Below are some strong reasons why image sliders are a bad idea:
- Image sliders can be mistaken for banners or banner advertising, which people have learnt to ignore. One study found that it’s more likely that you will survive a plane crash or win the lottery than click a banner ad.
- The area where banners normally appear is the prime real estate of your site (the part of the home page that appears before scrolling). This is where your company should be presenting its USP’s and / or call–to-actions such as sign-ups.
- The moving or sliding motion distracts visitors from other areas of the site.

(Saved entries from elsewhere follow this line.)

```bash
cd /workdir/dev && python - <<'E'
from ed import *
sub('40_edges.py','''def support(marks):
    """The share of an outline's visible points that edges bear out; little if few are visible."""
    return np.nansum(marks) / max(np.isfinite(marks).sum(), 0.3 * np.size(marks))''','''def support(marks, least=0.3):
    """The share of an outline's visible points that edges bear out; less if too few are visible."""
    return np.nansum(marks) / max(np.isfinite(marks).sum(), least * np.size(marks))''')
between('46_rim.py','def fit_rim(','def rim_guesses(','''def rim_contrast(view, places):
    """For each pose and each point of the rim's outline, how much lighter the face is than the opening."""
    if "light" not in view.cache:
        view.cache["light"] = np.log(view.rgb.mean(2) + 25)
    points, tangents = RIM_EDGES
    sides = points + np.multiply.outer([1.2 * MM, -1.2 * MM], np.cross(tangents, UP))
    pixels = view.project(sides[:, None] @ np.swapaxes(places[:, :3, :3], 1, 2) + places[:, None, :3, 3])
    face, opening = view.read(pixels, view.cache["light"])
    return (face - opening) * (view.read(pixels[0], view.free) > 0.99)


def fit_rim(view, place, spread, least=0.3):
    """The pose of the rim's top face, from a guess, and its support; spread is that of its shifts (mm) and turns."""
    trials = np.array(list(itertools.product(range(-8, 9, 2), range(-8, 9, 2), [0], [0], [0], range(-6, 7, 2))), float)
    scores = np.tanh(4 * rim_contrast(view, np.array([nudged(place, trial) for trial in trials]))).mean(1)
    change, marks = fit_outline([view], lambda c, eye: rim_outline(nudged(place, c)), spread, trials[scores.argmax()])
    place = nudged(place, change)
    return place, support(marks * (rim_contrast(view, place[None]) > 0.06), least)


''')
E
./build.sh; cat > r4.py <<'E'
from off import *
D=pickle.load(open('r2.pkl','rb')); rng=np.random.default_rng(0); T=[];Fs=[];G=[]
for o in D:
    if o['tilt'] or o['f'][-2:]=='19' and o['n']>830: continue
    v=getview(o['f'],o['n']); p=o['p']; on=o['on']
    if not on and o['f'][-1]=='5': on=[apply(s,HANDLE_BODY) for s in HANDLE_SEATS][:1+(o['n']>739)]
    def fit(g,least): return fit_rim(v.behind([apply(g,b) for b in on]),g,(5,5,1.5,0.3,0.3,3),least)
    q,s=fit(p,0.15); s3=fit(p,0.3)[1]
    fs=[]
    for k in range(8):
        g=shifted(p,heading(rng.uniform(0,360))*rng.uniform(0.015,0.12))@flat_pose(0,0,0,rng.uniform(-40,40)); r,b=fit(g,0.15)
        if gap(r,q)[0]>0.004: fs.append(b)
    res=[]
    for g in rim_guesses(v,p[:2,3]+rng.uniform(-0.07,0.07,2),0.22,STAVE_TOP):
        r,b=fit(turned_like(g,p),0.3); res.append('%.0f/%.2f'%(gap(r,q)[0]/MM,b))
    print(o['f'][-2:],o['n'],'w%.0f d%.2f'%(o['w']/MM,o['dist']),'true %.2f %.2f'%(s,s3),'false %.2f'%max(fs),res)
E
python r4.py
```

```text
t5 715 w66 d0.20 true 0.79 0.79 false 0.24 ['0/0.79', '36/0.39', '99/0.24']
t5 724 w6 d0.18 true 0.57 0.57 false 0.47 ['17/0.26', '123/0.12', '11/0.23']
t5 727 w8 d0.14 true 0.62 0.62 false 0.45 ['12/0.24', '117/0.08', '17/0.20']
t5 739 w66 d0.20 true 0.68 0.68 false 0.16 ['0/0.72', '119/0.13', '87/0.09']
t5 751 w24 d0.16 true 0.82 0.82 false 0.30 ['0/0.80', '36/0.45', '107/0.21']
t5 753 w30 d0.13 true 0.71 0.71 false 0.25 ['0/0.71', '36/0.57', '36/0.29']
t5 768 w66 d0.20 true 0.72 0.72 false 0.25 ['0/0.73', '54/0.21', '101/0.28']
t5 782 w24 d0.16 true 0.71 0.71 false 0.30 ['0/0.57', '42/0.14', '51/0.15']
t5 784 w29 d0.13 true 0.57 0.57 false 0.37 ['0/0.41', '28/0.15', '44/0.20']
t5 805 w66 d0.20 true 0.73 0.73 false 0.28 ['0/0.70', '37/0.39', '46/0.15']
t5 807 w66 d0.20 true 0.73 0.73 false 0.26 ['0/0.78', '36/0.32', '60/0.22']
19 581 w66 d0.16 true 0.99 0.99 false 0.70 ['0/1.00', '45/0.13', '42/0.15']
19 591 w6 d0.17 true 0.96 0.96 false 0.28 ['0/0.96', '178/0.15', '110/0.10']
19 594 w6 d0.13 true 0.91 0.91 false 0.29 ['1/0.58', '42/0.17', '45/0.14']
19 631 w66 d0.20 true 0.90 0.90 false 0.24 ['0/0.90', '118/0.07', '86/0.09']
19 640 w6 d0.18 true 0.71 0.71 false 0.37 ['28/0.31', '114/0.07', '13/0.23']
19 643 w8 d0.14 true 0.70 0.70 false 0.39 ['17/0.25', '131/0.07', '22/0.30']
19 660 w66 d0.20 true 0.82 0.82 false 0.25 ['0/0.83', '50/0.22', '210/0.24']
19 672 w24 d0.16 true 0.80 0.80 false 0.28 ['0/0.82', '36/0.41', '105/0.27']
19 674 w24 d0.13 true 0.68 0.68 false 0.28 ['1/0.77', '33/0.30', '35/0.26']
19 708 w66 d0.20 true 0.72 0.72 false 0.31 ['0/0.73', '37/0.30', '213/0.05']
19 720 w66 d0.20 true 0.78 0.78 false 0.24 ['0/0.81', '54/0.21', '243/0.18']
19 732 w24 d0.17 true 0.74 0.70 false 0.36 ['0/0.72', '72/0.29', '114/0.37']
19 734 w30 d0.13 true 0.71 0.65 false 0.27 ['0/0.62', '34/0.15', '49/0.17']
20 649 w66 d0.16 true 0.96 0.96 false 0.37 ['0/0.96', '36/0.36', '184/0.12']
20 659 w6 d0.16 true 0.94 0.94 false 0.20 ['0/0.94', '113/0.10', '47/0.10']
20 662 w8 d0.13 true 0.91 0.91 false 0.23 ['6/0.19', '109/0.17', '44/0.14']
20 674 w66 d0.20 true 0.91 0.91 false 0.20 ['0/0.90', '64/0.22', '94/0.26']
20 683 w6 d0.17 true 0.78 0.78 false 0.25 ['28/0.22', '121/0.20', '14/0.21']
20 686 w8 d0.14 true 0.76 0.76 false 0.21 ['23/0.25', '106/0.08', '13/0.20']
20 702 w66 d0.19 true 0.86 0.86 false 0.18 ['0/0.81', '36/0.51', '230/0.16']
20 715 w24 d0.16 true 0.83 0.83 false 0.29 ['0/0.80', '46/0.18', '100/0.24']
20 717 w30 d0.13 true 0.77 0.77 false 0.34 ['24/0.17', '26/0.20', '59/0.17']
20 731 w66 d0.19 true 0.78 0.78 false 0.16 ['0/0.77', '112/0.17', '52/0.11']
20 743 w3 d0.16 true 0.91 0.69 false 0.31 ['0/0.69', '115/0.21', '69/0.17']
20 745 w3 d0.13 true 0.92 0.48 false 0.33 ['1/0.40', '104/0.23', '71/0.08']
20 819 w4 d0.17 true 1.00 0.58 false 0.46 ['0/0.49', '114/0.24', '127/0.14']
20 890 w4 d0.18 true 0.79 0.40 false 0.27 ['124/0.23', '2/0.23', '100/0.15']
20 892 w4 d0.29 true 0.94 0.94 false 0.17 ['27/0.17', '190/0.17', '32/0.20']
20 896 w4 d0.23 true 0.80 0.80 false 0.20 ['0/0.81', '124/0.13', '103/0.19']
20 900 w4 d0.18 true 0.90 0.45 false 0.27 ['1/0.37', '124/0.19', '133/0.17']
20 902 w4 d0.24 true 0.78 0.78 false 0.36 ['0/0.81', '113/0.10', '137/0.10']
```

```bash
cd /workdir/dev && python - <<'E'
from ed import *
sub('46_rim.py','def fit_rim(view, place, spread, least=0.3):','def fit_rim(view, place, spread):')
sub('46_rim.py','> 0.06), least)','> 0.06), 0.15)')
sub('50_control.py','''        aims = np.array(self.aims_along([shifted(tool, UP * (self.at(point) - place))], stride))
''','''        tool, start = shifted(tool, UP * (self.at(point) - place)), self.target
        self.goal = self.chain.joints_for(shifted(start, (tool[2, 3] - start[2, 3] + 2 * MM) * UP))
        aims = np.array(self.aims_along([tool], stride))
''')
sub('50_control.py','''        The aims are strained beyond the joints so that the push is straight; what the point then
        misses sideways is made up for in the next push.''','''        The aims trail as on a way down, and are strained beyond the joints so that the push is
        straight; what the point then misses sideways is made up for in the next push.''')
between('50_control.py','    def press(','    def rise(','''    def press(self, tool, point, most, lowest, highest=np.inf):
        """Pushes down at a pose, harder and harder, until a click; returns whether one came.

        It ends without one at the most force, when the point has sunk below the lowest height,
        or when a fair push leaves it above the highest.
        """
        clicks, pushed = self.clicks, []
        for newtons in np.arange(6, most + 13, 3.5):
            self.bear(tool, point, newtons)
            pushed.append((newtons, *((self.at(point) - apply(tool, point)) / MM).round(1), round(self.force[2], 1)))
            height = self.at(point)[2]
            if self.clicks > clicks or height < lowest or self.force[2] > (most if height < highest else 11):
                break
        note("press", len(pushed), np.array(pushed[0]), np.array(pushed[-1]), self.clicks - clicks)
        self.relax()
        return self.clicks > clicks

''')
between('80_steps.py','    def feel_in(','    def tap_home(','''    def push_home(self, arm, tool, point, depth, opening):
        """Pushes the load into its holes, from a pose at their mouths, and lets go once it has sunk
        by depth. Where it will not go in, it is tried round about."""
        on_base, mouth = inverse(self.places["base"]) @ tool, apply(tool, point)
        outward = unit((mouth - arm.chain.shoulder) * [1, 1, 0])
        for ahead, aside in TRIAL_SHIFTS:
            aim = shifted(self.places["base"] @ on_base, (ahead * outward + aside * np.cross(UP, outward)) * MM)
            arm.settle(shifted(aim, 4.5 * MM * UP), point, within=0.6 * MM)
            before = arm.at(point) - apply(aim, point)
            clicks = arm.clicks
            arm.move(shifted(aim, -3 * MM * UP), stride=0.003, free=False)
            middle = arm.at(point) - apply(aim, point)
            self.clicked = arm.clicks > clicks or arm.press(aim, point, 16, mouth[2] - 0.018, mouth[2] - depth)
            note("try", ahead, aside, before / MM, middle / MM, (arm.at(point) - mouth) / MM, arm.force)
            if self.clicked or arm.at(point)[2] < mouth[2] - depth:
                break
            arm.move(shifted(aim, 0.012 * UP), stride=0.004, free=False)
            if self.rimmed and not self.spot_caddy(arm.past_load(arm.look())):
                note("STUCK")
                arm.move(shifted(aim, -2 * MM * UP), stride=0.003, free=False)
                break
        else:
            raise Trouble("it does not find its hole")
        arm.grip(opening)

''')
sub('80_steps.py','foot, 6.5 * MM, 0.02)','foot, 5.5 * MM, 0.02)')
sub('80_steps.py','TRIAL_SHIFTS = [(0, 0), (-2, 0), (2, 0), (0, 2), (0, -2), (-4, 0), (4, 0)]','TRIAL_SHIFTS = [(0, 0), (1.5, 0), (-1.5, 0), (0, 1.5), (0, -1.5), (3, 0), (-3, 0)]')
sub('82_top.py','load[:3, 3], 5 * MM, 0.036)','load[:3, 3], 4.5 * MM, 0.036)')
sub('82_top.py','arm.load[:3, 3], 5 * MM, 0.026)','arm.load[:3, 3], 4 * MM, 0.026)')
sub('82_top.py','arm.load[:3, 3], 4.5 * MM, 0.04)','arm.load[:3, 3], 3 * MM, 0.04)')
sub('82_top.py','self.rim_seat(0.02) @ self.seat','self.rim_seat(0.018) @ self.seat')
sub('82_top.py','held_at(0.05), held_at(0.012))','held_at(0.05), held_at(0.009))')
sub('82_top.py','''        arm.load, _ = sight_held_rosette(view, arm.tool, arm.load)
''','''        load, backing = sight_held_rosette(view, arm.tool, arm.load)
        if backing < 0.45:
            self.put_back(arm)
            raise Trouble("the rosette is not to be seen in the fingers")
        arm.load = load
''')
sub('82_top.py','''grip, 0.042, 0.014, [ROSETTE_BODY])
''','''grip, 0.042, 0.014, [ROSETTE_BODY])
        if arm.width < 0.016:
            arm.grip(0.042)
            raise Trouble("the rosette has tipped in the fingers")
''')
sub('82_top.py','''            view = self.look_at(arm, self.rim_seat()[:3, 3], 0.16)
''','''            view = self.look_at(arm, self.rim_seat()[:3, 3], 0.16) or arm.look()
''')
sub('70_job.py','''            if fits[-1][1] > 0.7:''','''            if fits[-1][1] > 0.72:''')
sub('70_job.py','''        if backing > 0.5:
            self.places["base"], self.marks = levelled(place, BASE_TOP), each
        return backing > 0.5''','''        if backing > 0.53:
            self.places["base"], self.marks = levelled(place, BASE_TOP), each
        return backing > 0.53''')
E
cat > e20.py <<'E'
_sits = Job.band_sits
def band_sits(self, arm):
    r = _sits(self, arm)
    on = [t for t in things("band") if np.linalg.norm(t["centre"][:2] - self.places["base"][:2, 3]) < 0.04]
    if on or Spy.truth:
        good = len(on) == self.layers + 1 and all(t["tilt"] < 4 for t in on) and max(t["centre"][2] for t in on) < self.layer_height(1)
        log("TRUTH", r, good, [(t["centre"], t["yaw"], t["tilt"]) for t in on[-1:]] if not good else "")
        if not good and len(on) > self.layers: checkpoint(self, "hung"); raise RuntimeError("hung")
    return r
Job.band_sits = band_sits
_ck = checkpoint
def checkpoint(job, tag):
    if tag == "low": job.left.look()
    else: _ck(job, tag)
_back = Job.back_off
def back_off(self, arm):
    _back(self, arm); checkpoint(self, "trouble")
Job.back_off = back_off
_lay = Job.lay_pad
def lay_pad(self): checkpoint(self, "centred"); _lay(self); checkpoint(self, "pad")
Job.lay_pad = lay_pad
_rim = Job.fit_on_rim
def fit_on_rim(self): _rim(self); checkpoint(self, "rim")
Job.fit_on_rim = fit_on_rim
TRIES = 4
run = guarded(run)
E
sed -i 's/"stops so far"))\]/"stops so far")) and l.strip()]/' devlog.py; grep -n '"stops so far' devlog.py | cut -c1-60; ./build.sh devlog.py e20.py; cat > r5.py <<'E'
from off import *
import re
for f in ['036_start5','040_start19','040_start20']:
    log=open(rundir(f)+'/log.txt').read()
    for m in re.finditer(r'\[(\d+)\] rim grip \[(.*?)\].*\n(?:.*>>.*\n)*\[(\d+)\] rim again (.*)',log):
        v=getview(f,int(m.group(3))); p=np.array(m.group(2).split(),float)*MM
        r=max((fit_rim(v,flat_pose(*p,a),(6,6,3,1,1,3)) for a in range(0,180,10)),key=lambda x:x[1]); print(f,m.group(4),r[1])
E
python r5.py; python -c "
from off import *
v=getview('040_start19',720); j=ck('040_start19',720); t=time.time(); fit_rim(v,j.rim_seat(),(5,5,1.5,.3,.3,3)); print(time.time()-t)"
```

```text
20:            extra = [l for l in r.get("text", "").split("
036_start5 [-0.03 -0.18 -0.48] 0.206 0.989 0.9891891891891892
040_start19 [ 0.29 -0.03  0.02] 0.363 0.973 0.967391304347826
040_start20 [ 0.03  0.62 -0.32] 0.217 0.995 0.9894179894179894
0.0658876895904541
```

- Multiple large, high definition images can have a negative impact on page load speed, particularly is using entry-level, shared web hosting or the user is using a slower or heavily contended connection. A small increase in load time can negatively impact the visitor experience and adversely affect search engine performance.
- Studies have shown that image sliders aren’t very effective, attracting at little as 1% of clicks.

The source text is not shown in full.